The issue could be that the VM is connected to the network via NAT. You need to set the network adapter of the VM to a bridged connection so that the VM will get it's own IP within the actual network and not on the LAN on the host.
I had a similar issue. You won't be able to ping the VM's from external devices if using NAT setting from within VMware's networking options. I switched to bridged connection so that the guest virtual machine will get it's own IP address and and then I added a second adapter set to NAT for the guest to get to the Internet.
try to drop the firewall on your laptop and see if there is difference.
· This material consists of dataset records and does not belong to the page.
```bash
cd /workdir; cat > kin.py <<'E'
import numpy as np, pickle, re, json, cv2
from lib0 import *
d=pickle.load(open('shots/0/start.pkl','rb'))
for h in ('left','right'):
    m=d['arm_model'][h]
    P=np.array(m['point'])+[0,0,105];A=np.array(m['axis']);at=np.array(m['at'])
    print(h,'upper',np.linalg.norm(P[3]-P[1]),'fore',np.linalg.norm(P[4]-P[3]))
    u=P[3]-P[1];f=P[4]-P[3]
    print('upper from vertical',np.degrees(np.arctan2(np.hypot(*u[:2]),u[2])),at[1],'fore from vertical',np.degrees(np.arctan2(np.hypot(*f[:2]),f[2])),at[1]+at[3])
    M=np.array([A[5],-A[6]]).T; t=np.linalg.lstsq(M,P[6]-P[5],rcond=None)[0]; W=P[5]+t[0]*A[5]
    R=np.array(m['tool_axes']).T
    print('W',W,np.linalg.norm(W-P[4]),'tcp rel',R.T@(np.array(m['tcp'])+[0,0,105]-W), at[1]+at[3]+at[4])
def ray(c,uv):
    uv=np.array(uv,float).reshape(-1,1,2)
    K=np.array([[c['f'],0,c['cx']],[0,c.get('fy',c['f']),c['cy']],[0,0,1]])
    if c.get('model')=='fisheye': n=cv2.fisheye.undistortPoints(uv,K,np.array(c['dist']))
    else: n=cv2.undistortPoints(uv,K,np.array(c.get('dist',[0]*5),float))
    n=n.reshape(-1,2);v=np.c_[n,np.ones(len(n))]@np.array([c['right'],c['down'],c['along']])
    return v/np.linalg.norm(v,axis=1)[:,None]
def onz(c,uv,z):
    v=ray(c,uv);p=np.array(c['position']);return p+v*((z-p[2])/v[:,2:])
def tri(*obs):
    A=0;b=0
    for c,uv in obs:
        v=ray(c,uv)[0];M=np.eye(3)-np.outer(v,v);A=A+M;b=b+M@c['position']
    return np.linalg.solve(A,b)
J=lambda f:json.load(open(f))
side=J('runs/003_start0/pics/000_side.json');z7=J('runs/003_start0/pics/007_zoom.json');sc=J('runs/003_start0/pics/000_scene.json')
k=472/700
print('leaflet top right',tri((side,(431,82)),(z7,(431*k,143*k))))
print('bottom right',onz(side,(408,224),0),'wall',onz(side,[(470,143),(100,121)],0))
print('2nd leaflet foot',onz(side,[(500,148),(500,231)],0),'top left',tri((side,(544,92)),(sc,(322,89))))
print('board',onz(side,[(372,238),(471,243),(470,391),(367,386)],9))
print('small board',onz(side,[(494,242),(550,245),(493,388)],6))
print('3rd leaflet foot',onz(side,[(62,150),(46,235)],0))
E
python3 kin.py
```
Maybe Your laptop is firewall blocking some broadcasts that prevents local network name resolution.
Maybe your VMnet8 ip is not in the same network segment, e.g., my vm ip is 192.168.71.105, I can ping my windows in vm, but can't ping vm in windows, so this time you may check if vmnet8 is configured right. IP: 192.168.71.1
I know this is an old post, but I ran into this same issue with my VMs. Log into the VM and go to Control Panel > System and Security > Windows Firewall > Allowed Apps. Then check all of the boxes next to "File and Printer Sharing" to enable file sharing. This should allow you to ping the VM. The screenshot below is from a 2016 Windows Server but the same method will work on older ones.
I had the same issue. Fixed it by adding a static route on my host to my VM via the VMnet8 adapter:
route ADD VM_addr MASK 255.255.255.255 VMnet8_addr
As previously mentioned, you need a bridged connection.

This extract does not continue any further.